Hopefully this won't happen to any of the readers, but another mum on the run story has been publicised in the Sunday Telegraph

Here
www.telegraph.co.uk/news/newstopics/politics/lawandorder/3868100/Mother-flees-abroad-with-her-son-to -escape-social-workers.html

I have put additional information on my weblog here
johnhemming.blogspot.com/2008/12/arw-mum-on-run-with-her-children.html

This is a case which will interest anyone who is looking at how to contest Hague Convention proceedings in public family law.

I know of two cases like this. The other one has been publicised in The Times, but I cannot find it at the moment.

Camilla Cavendish has also written about DV/DA and Care proceedings
www.timesonline.co.uk/tol/comment/columnists/camilla_cavendish/article5050750.ece

OP posts:
beanieb · 28/12/2008 16:11

AWR - I watched your video. Sad stuff.

But why did you take your partner back though? After fleeing from him once, just on the recommendation of CAFASS. Was it just because they suggested this would be a way to get your children back? Are you pissed off with them for issuing this kind of advice?

Grammaticus · 28/12/2008 16:19

JohnHemming - who are you and what is your connection to AWR? I haven't seen you around before, wondered why you had chosen to post this? Hope you don't mind me asking.

SleighGirl · 28/12/2008 16:24

NN perhaps if the housing market crashes completely you can come back to the UK. I can't believe what you've been through with your ds on top of everything else!

Nighbynight · 28/12/2008 16:24

beanie - all I can say from my own experience, is that when you are in this situation, you are just so emotionally involved, that you rely to a great extent on the advice you get from other people.

Nighbynight · 28/12/2008 16:26

(Sleighgirl, on the minus side, I still have savings in the UK, which have fallen relative to the euro. On the plus side, my euro savings are now worth more in the UK!!
yes, Im hoping to be able to afford a house though one day)

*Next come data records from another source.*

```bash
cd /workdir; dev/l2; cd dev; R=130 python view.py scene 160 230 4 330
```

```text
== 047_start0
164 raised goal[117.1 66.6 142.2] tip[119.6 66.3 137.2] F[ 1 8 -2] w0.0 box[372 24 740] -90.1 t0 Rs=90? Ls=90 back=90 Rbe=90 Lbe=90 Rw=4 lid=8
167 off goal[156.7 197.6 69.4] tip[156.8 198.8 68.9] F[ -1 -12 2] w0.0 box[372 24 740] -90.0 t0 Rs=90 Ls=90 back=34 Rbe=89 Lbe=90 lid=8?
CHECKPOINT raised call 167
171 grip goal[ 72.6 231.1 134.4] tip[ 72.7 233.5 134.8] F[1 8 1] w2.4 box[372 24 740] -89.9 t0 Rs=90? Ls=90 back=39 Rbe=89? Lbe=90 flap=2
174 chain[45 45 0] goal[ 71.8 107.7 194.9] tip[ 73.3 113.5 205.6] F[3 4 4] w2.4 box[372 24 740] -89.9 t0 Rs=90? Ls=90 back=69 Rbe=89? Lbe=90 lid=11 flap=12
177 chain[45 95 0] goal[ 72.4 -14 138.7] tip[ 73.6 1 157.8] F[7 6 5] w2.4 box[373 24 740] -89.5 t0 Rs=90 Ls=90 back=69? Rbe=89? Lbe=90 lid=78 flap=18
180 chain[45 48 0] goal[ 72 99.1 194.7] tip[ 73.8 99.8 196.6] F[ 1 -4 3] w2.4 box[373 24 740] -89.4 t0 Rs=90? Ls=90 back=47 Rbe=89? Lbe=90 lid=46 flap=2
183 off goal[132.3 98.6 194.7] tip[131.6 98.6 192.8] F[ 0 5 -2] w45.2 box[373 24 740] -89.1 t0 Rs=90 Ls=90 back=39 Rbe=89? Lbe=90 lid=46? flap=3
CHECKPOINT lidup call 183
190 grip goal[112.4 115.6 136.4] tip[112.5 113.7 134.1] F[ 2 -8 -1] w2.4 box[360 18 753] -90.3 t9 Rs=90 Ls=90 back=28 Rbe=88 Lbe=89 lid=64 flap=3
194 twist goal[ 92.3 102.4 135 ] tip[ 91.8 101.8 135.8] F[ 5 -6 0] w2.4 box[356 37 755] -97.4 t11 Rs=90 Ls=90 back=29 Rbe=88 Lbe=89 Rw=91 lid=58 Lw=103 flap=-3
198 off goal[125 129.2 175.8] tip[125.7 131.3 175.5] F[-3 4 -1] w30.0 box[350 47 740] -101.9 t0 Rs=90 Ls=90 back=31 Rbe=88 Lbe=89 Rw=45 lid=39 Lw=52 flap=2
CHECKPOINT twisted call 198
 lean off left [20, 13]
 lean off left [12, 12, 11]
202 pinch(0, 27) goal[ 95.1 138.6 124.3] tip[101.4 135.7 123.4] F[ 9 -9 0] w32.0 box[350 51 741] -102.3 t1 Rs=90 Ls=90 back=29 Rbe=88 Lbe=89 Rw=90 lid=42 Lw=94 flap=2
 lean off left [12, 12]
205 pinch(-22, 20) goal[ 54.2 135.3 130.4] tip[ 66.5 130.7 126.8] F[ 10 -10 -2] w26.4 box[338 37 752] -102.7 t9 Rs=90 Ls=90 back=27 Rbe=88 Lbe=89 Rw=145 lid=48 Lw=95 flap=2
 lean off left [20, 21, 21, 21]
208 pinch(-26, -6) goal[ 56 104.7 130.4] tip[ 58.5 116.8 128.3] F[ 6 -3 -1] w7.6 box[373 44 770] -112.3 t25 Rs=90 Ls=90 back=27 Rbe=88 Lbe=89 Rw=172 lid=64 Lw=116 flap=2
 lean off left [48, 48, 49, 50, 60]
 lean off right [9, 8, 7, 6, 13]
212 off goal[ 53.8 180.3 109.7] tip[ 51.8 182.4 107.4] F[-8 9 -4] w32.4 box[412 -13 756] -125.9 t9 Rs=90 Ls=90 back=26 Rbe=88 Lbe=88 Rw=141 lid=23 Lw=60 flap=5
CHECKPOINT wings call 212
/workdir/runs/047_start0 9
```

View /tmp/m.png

beanieb · 28/12/2008 16:28

I do get that NighbyNight but having made the choice to escape from a violent relationship and get sorted surely returning to it is not the wisest move however emotionally attached you are. I think it was stupid advice from CAFCASS who are supposed to support victims of domestic violence, surely not encorage people back into situations where the violence may re-occur!

Nighbynight · 28/12/2008 16:34

agree it was not the best advice. But having been near this situation myself, I don't judge AWR badly - I am sure that she just wanted her child.

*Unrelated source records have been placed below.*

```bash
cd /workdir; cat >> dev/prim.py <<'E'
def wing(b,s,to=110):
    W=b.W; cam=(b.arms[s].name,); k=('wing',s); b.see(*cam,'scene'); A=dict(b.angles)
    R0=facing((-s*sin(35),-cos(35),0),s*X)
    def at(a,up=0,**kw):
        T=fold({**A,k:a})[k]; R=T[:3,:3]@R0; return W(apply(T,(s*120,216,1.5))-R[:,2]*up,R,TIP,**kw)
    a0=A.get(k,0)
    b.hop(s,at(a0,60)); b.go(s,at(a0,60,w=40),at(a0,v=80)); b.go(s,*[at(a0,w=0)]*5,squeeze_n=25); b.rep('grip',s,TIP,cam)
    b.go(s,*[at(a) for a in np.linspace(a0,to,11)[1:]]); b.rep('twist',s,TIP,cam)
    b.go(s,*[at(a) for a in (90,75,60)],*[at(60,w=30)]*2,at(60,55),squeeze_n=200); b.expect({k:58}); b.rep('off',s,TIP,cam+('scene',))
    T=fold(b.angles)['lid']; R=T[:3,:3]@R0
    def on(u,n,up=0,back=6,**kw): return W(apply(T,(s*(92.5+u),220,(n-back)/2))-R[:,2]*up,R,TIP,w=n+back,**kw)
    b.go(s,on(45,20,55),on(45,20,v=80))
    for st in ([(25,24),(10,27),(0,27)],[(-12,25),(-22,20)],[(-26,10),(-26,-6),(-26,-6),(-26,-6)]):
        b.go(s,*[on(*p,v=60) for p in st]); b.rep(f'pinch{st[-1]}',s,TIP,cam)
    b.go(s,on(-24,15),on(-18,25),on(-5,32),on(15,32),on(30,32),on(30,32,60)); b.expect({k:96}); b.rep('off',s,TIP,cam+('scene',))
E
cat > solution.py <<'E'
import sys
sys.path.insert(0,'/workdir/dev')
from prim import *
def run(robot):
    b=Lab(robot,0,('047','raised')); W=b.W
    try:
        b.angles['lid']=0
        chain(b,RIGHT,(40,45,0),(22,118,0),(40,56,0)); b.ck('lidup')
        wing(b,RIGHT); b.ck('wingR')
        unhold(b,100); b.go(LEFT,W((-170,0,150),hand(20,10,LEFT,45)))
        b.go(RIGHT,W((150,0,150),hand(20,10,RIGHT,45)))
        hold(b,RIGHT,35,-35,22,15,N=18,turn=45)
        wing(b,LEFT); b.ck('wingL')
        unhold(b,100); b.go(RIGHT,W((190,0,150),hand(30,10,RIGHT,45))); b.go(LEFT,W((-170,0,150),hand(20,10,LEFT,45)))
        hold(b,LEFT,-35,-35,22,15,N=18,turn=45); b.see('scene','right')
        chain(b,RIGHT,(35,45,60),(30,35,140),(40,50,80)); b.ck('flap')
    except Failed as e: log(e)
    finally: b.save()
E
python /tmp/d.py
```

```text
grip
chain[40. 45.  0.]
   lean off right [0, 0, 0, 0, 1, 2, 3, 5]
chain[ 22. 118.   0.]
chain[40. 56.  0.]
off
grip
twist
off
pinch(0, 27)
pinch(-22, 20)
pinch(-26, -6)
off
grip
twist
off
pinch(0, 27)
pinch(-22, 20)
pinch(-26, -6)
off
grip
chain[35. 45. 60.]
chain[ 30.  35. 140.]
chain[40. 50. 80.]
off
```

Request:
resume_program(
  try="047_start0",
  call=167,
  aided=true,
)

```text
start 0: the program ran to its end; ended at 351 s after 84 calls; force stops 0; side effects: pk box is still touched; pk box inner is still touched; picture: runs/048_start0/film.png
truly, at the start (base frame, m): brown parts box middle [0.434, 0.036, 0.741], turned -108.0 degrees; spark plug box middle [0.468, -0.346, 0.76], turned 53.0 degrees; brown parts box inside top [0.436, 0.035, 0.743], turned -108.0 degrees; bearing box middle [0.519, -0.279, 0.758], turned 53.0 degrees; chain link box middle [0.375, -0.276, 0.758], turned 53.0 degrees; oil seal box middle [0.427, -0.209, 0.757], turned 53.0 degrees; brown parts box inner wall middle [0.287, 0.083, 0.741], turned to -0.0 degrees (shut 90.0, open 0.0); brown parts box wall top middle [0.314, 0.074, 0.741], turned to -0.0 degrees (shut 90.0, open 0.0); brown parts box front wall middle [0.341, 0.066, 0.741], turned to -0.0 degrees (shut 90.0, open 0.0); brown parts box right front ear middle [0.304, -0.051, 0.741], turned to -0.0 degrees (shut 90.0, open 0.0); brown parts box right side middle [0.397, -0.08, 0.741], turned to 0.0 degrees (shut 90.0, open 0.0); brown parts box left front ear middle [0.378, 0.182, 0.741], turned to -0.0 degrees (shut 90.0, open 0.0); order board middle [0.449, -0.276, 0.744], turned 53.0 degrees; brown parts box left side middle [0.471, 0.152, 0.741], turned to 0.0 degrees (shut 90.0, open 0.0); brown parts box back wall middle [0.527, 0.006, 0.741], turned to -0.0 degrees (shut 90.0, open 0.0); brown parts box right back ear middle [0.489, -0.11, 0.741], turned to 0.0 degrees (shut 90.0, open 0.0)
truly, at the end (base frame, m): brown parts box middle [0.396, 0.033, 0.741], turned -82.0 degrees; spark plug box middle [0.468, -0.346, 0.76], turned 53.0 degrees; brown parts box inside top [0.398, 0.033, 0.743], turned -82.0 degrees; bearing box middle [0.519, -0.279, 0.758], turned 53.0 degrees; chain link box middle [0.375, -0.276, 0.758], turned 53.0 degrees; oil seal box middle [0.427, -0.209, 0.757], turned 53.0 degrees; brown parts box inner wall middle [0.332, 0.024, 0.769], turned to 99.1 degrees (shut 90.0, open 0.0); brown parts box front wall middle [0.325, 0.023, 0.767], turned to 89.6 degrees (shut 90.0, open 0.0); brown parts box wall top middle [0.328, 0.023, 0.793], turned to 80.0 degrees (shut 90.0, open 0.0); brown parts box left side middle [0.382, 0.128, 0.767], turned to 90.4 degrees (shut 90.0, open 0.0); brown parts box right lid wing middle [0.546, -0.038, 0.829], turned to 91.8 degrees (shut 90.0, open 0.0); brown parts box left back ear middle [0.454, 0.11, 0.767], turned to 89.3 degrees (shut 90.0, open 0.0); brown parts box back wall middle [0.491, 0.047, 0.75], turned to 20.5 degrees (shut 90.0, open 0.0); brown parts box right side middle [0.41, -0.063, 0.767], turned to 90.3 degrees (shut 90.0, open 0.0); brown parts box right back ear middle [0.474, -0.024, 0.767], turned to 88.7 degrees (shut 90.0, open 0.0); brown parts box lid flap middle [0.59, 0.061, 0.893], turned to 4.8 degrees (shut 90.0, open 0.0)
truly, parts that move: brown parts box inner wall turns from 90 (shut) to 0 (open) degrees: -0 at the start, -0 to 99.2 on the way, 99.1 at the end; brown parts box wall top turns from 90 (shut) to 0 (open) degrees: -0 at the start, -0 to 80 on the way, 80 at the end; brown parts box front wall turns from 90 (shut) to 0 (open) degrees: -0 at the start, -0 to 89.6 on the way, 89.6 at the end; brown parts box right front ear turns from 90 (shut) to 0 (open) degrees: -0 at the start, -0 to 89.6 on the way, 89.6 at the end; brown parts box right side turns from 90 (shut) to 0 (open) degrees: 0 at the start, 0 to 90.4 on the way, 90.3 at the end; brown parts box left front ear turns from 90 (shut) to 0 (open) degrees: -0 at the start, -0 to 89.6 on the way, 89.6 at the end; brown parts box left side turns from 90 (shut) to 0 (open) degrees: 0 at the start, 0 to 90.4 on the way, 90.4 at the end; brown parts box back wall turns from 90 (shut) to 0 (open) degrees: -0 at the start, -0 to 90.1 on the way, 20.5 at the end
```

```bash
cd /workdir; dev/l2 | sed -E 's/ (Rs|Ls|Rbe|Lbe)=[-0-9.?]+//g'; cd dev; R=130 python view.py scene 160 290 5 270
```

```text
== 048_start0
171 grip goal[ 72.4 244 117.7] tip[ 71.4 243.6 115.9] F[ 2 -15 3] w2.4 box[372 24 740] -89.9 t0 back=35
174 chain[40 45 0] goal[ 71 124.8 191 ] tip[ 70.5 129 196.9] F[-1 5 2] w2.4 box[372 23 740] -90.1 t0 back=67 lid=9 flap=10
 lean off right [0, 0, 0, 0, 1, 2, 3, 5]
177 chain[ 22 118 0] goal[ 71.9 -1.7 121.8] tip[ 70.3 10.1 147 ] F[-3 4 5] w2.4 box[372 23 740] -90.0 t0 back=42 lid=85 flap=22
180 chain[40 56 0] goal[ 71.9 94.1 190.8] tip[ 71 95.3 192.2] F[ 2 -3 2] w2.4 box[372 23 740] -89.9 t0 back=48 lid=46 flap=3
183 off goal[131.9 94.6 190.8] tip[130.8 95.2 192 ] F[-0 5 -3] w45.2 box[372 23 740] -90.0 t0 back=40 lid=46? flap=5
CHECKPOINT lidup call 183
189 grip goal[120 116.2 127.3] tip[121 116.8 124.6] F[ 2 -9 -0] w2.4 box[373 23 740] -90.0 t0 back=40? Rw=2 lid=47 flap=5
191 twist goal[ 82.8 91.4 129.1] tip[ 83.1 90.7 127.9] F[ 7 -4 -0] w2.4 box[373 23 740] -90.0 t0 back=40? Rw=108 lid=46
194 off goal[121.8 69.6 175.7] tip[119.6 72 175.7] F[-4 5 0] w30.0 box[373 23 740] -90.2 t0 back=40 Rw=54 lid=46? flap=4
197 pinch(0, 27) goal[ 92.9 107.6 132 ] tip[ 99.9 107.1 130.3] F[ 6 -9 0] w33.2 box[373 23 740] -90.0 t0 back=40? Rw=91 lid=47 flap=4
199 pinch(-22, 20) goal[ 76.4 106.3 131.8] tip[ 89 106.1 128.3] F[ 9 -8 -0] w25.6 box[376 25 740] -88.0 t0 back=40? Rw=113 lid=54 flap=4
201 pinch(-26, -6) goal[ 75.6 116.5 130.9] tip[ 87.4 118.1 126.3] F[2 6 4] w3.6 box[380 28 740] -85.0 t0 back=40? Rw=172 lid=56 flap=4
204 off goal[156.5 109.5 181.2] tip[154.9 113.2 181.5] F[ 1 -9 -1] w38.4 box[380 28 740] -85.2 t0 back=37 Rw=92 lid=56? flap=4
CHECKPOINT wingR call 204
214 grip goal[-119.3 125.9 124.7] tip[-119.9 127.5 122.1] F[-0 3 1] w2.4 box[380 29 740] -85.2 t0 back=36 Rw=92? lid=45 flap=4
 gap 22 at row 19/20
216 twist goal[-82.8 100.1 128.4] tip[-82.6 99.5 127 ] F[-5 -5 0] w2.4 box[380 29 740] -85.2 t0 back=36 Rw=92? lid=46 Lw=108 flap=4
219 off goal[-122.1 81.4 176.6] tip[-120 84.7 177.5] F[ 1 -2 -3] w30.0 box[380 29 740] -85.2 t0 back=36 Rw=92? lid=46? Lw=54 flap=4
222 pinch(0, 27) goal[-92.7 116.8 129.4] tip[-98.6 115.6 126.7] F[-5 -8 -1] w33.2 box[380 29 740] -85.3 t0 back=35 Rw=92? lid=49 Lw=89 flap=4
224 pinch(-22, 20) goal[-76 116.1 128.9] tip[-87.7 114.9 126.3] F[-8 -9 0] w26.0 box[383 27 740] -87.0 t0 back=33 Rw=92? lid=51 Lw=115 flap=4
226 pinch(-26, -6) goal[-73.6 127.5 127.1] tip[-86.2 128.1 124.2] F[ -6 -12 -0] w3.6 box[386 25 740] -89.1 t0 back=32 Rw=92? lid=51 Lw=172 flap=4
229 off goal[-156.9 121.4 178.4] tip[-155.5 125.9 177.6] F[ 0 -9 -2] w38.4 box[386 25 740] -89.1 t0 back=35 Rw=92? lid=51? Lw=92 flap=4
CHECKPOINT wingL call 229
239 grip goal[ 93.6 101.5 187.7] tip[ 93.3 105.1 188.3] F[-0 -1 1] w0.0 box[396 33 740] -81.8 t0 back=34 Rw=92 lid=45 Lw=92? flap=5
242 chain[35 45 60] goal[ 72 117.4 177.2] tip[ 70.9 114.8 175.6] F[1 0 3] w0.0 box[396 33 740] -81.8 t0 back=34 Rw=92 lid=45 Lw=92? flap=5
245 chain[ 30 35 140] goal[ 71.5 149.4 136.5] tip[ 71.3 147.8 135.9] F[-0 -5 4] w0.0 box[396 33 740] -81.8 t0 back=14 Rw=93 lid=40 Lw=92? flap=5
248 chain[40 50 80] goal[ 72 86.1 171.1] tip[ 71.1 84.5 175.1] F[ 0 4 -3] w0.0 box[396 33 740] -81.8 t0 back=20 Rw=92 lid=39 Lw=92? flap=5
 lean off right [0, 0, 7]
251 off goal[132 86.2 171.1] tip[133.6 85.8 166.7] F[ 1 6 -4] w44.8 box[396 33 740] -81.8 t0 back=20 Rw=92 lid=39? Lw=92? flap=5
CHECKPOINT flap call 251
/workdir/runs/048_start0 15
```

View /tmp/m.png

I also recognise the pressure to prove that you are a perfect parent. Really hope it goes well for AWR from now onwards.

zenandtheartofbaking · 28/12/2008 18:26

John Hemming is a Liberal MP who has been campaigning on this issue.

Thank goodness.

He's googleable but I'm rubbish at links tonight.

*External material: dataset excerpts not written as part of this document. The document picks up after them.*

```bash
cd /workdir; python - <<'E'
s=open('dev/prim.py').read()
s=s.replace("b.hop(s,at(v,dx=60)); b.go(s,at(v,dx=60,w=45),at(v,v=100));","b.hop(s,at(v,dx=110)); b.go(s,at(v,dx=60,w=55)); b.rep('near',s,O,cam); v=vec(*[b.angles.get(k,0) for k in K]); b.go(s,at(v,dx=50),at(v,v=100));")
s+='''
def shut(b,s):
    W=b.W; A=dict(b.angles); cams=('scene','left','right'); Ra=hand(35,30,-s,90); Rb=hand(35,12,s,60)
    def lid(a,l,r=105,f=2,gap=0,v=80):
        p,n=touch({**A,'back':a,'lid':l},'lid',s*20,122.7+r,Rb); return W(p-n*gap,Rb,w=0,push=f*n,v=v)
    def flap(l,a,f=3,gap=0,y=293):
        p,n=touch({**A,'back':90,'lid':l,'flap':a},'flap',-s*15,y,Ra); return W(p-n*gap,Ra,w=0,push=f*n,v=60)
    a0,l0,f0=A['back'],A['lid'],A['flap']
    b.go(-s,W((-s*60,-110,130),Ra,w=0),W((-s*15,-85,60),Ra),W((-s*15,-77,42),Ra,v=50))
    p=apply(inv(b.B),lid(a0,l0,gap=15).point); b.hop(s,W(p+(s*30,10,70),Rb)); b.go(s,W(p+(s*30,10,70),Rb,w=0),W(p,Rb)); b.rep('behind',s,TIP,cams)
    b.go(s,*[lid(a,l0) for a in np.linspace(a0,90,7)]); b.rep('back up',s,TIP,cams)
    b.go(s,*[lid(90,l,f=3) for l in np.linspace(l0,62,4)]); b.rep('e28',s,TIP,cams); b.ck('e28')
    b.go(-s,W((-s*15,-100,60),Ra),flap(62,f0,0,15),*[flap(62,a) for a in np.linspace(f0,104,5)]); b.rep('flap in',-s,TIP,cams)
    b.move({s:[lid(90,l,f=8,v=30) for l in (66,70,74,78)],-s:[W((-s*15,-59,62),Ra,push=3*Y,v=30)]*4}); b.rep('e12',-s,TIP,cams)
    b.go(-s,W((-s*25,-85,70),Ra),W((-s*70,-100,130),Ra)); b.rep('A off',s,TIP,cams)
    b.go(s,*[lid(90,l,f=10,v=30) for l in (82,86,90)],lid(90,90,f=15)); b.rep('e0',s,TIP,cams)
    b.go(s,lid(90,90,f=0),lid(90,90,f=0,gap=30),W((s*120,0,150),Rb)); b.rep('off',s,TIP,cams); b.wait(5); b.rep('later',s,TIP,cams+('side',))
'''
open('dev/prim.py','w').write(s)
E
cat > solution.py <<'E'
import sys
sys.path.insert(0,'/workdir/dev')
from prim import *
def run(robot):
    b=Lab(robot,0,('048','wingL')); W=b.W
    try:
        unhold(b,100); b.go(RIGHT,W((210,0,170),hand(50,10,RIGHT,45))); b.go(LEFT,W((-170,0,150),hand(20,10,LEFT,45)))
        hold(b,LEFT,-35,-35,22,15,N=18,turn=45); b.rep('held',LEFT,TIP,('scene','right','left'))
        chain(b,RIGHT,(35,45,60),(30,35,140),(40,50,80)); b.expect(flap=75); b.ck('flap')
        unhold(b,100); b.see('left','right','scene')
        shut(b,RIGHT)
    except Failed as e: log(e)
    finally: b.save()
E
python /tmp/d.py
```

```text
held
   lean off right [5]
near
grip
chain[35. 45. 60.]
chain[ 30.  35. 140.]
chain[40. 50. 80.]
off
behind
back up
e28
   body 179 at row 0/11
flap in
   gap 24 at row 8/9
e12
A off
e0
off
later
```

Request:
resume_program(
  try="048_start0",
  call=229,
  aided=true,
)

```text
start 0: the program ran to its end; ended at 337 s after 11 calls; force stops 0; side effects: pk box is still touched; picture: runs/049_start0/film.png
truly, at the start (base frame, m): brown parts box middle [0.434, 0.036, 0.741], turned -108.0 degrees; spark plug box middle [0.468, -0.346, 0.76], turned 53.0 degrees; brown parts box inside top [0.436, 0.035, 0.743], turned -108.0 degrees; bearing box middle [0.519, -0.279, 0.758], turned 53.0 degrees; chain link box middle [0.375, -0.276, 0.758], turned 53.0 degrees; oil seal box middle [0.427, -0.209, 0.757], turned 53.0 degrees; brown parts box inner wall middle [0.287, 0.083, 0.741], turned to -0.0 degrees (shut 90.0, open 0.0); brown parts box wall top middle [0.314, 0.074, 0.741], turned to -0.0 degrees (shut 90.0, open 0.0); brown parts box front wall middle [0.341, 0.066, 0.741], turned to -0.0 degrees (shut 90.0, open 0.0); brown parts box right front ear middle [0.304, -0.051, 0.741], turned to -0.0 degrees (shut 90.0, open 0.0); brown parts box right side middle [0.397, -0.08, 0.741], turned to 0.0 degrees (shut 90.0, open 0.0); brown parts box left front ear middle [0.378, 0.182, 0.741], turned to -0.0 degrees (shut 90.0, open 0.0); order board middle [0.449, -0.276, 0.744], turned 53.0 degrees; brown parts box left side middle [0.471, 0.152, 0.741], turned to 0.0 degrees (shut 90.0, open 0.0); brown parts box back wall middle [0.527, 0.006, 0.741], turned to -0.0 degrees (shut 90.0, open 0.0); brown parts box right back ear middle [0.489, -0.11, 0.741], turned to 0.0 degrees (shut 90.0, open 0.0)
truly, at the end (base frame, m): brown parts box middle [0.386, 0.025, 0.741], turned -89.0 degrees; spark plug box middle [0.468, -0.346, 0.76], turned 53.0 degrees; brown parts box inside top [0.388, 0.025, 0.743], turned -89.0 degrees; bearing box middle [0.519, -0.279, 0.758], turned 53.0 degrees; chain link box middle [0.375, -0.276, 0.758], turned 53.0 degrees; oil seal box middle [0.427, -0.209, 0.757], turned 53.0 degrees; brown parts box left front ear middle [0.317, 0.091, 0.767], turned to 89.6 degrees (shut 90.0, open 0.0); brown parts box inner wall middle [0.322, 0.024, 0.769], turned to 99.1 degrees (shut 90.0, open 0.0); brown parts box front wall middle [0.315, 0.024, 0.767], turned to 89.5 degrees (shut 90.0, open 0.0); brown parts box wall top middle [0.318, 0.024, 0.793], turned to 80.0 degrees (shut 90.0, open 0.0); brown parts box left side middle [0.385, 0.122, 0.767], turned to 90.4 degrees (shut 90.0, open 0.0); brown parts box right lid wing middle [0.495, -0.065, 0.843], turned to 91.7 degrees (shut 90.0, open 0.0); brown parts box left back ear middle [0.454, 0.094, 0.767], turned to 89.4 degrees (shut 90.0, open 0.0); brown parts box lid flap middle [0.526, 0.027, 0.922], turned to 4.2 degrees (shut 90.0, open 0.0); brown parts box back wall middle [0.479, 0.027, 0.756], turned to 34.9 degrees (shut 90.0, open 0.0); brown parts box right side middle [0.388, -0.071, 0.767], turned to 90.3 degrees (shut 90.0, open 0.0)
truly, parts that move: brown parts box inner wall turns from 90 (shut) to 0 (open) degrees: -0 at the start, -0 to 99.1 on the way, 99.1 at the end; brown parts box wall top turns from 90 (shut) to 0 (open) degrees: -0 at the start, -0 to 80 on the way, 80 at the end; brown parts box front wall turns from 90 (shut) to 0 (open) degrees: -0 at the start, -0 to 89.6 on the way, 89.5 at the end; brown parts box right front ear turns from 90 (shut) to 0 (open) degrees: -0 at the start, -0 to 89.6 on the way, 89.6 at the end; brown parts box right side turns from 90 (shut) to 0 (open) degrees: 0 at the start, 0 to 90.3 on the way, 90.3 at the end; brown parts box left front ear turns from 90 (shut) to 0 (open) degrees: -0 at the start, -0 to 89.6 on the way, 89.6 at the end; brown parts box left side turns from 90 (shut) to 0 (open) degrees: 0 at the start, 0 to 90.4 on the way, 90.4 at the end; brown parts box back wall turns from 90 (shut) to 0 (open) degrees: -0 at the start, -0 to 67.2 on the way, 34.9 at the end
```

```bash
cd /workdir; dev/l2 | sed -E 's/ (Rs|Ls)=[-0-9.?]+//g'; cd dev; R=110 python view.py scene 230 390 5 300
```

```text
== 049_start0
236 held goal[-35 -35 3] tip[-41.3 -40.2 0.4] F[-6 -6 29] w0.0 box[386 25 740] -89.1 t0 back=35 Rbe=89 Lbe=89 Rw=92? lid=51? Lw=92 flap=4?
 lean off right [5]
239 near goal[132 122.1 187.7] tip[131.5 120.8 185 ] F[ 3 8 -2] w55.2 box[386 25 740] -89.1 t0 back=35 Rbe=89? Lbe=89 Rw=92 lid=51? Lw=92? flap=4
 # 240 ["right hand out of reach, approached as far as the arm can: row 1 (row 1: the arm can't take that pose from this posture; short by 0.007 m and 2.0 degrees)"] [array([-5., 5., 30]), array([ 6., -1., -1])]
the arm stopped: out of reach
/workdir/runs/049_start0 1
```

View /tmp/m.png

johnhemming · 28/12/2008 19:27

www.john.hemming.name/
johnhemming.blogspot.com/

As I chair Justice for Families a lot of people contact me who have problems with the Child Protection Industry. We have a number of volunteers who help in the court processes.

AWR is one of over 500 people who have contacted me and I am working with her and her son to try to stop him being arrested and placed in foster care in England.

OP posts:
ThingOne · 28/12/2008 20:05

I know John Hemming of old (though I am incognito here, John) and you can be sure nobody is pulling the wool over his eyes, nor is he doing this for his personal political gain.

I'm sure he would be happy for me to describe him as a maverick who fights for what he thinks is right. He is a very clever man and I am very glad someone as persistent as him is speaking up on this issue. And he's clearly still on the ball as he has chosen to come on mumsnet.

He has campaigned on this issue for a number of years and is well respected in this field.

How the hell are you, John?

pantomimEDAMe · 28/12/2008 23:10

There is no possibility at all of any political gain from campaigning on behalf of families unfortunate enough to have come up against bizarre social work witch hunts. Quite the reverse.

The bosses - senior managers and directors - who were responsible for failing Victoria Climbie were promoted while a junior social worker was hung out to dry. The Rochdale social workers who tormented children in pursuit of their own esoteric theories are still working despite their own recordings proving they lied to the courts.

People who fall into line get kudos and promotion and respect and positions of influence in national policy-making. People who ask reasonable, sensible questions are threatened, bullied, harassed and stand to lose their jobs.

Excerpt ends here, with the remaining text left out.